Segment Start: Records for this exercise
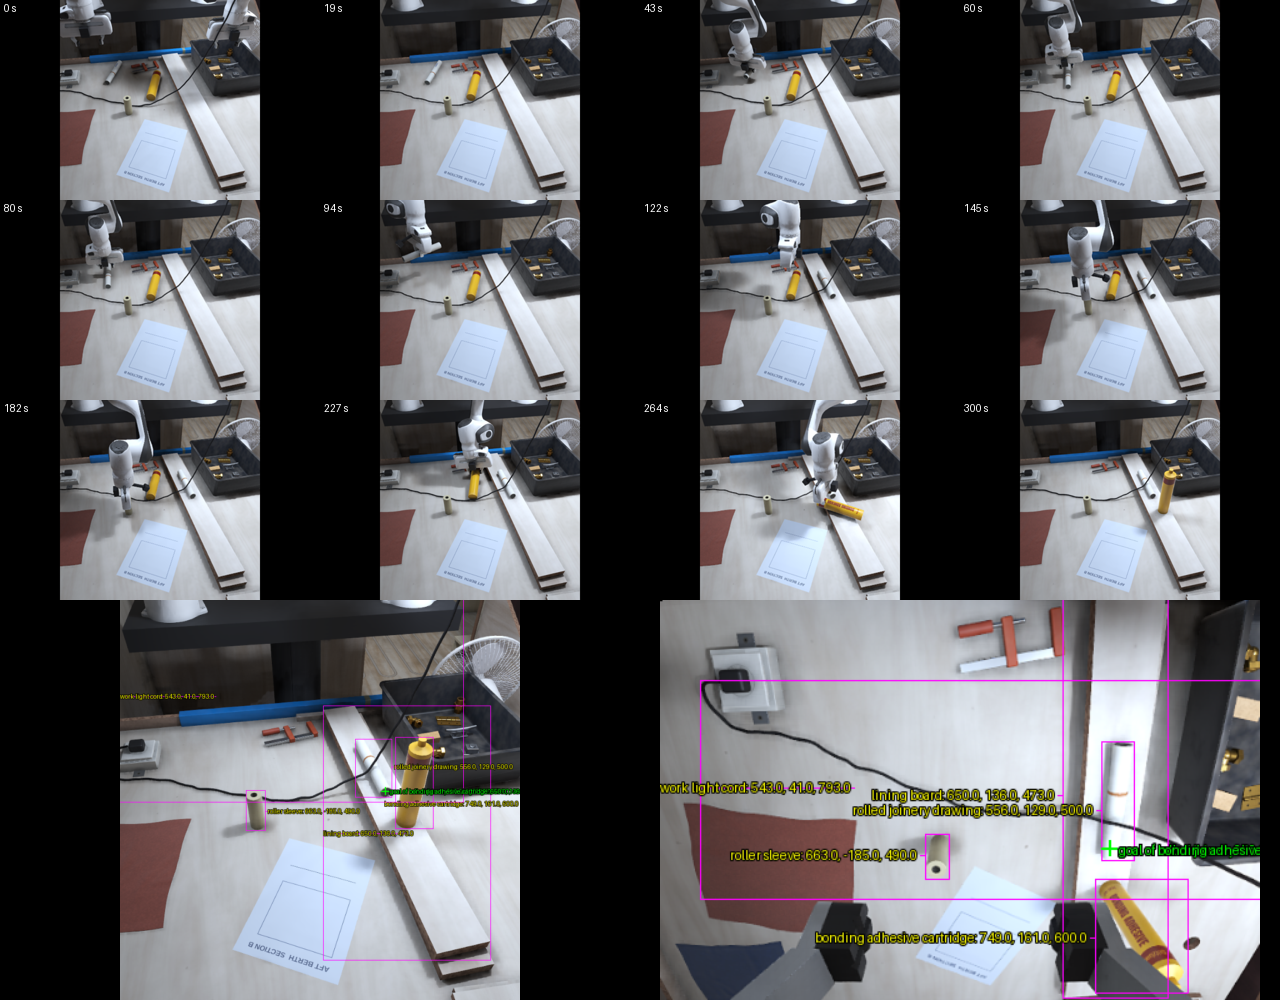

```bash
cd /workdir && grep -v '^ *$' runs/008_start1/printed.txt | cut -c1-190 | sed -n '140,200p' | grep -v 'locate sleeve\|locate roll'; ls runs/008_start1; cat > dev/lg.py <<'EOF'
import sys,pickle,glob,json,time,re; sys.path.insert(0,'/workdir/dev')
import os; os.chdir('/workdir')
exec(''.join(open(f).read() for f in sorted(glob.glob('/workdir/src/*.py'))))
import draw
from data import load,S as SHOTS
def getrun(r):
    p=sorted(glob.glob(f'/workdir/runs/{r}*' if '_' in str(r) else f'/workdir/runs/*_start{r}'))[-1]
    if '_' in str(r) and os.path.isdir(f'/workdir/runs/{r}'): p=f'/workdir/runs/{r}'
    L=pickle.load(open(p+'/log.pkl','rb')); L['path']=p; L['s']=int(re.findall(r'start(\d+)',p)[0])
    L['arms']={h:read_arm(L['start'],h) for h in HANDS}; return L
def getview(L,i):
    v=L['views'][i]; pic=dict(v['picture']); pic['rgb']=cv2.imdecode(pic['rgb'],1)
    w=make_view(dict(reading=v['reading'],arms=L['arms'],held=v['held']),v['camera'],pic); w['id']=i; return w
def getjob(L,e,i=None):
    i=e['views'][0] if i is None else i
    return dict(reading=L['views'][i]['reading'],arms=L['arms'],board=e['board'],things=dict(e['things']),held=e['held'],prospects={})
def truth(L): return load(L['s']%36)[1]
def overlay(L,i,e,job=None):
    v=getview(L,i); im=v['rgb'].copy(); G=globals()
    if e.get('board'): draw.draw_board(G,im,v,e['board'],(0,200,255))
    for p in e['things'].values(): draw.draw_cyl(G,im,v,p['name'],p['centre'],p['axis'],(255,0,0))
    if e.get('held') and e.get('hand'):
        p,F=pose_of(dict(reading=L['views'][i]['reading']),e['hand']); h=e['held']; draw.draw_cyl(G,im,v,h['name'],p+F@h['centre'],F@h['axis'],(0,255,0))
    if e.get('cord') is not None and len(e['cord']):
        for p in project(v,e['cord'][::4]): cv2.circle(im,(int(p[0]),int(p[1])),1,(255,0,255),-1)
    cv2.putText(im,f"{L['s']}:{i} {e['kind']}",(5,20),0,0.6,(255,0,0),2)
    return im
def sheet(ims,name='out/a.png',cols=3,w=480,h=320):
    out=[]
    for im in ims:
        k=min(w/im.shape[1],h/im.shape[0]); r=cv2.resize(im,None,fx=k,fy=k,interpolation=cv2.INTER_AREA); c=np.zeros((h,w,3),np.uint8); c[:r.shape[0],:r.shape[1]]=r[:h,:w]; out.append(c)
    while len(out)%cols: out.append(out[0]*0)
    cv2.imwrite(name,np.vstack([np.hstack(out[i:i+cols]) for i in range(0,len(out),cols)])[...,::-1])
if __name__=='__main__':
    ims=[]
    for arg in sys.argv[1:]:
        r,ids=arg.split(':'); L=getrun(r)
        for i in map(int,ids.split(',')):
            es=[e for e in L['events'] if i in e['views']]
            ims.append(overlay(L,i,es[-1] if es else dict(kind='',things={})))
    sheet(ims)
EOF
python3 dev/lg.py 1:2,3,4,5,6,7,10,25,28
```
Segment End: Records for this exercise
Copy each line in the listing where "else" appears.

    p=sorted(glob.glob(f'/workdir/runs/{r}*' if '_' in str(r) else f'/workdir/runs/*_start{r}'))[-1]
    i=e['views'][0] if i is None else i
            ims.append(overlay(L,i,es[-1] if es else dict(kind='',things={})))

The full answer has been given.